This problem is taken from "Mathematics for Computer Science" (Lehman, Leighton, Meyers, 2018).
1. Definitions
First, some relevant definitions.
1.1. String
The set $A^*$ of strings over alphabet $A$ is defined as follows:
Base case: the empty string $\lambda$ is in $A^*$.
Constructor case: If $a\in A$ and $s\in A^*$, then the pair $\langle a,s\rangle\in A^*$.
1.2. String reversal
The string reversal function, $\text{rev} : A^* \rightarrow A^*$ has a recursive definition.
Base case: $\text{rev}(\lambda):=\lambda$
Constructor case: $\text{rev}(as):=\text{rev}(s)a$ for $s\in A^*$ and $a\in A$.
Also, the following facts about string concatenation will be used without proof:
$(rs = uv \text{ AND } |r|=|u|) \text{ iff } (r=u\text{ AND }s=v)$
$r\cdot (s\cdot t) = (r\cdot s)\cdot t$
1.3. Palindrome
A string is a palindrome when $\text{rev}(s) = s$. The palindromes also have a simple recursive definition as the set $\text{RecPal}$.
Base cases: $\lambda\in \text{RecPal}$ and $a\in \text{RecPal}$ for $a\in A$.
Constructor case: If $s\in \text{RecPal}$, then $asa\in \text{RecPal}$ for $a\in A$.
2. Problem
Prove that if $s = \text{rev}(s)$, then $s\in \text{RecPal}$.
3. Solution
The proof is by strong induction on $n=|s|$ (the length of the string $s$).
Induction hypothesis: $P(n) := \text{for all }s \in A^*,\text{ if }|s| = n\text{ AND }s = \text{rev}(s),\text{ then }s\in \text{RecPal}$.
Base cases:
($n = 0$): In this case, $s = \lambda$, and $s = \text{rev}(s) = \lambda$ (by definition of $\text{rev}$).
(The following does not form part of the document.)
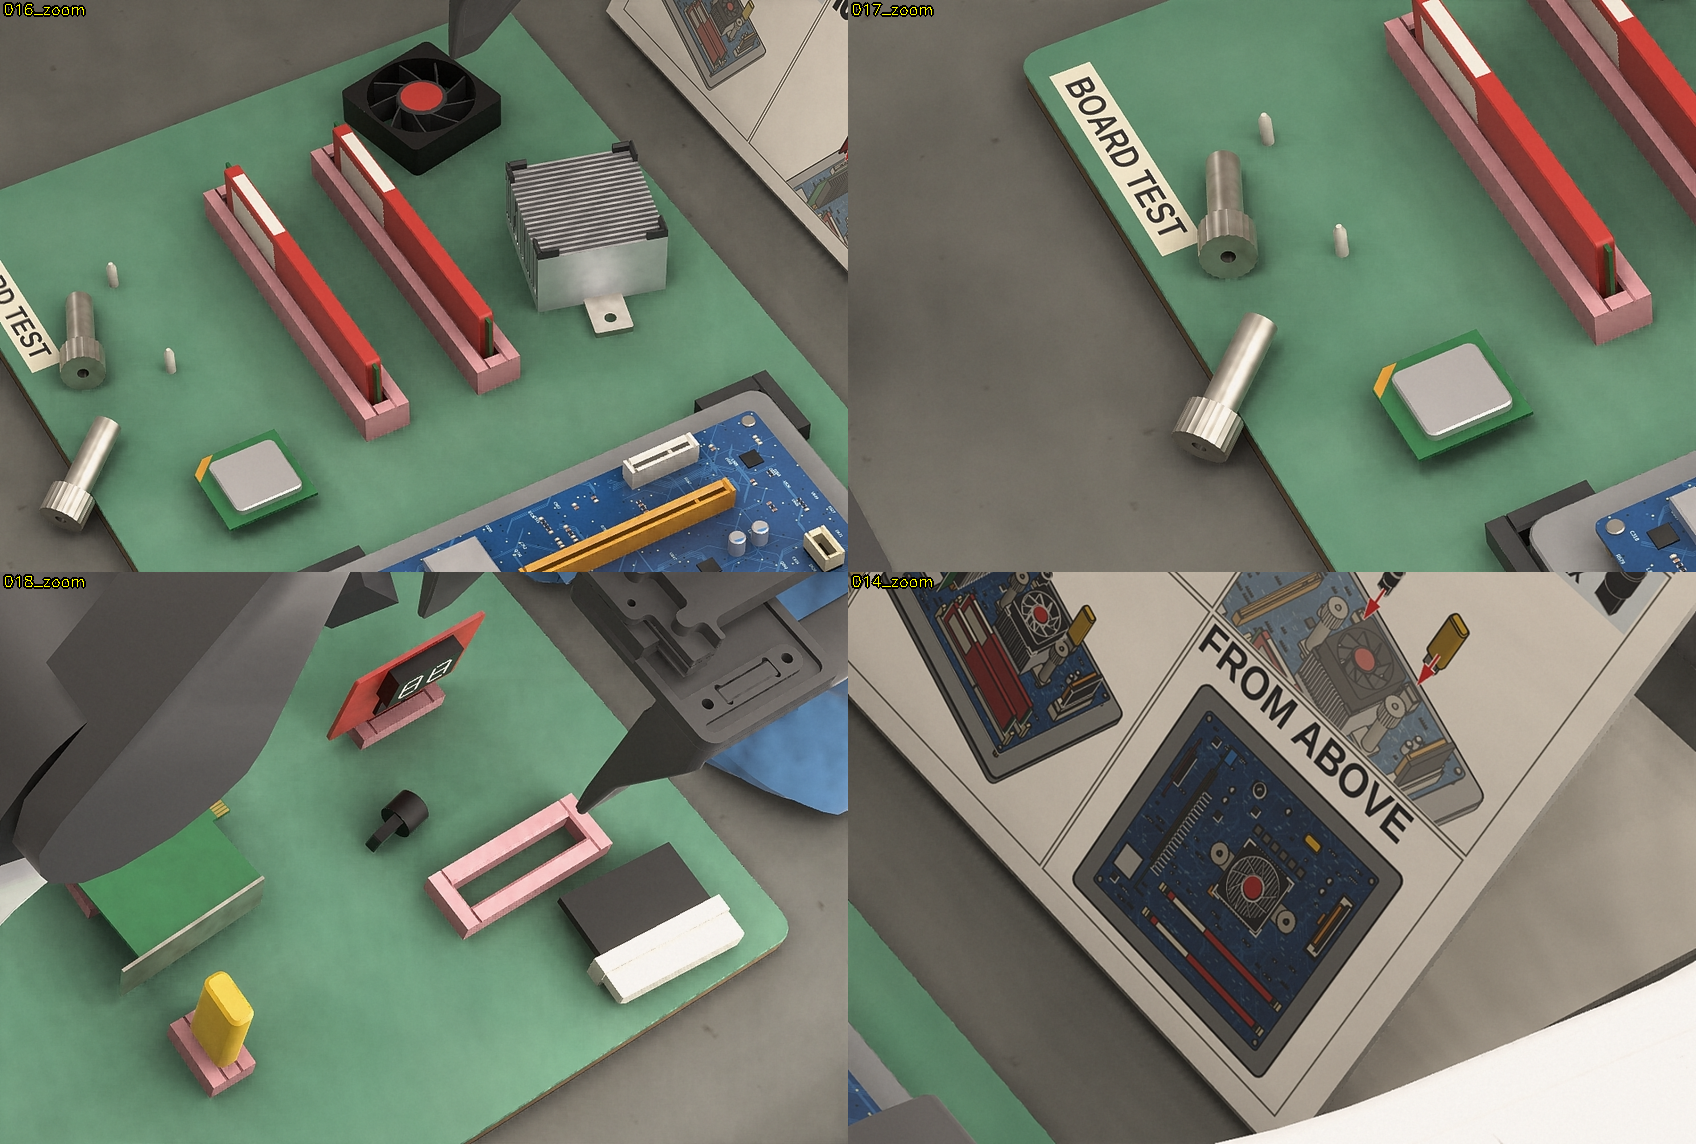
Also, $s=\lambda\in\text{RecPal}$, by definition of $\text{RecPal}$.
($n = 1$): In this case, $s = a$, and $s=\text{rev}(s)=a$, and $a \in \text{RecPal}$.
Induction step: Assume $s$ is a string such that $s = \text{rev}(s)$ and $|s| = n + 1$ for some $n \geq 1$.
Since $s = rev(s)$, then $s = ata$ for some $t\in A^*$. Proof: By contradiction. Assume $s = atb$ for some $a,b\in A$ and $t\in A^*$, with $a \neq b$. Then, $\text{rev}(s) = \text{rev}(tb)a = (b\cdot rev(t))\cdot a$, so $s \neq \text{rev}(s)$, which is a contradiction.
Then:
$ata = \text{rev}(ata) = \text{rev}(ta)a = a\cdot\text{rev}(t)\cdot a$
Stripping the final $a$ from both sides:
$at = a\cdot\text{rev}(t)$
By the fact listed under the String reversal section ($(rs = uv \text{ AND } |r|=|u|) \text{ iff } (r=u\text{ AND }s=v)$), since $|a| = |a|$, then $t = \text{rev}(t)$.
Since $t = \text{rev}(t)$ and $|t| = n - 1$, by the induction hypothesis $P(n - 1)$, $t\in\text{RecPal}$.
So, by the constructor case of $\text{RecPal}$, it follows that $s = ata\in\text{RecPal}$.
This proves $P(n + 1)$.
Therefore, by strong induction, $P(n)$ is true for all $n\geq 0$.
Can someone please verify if this solution is correct?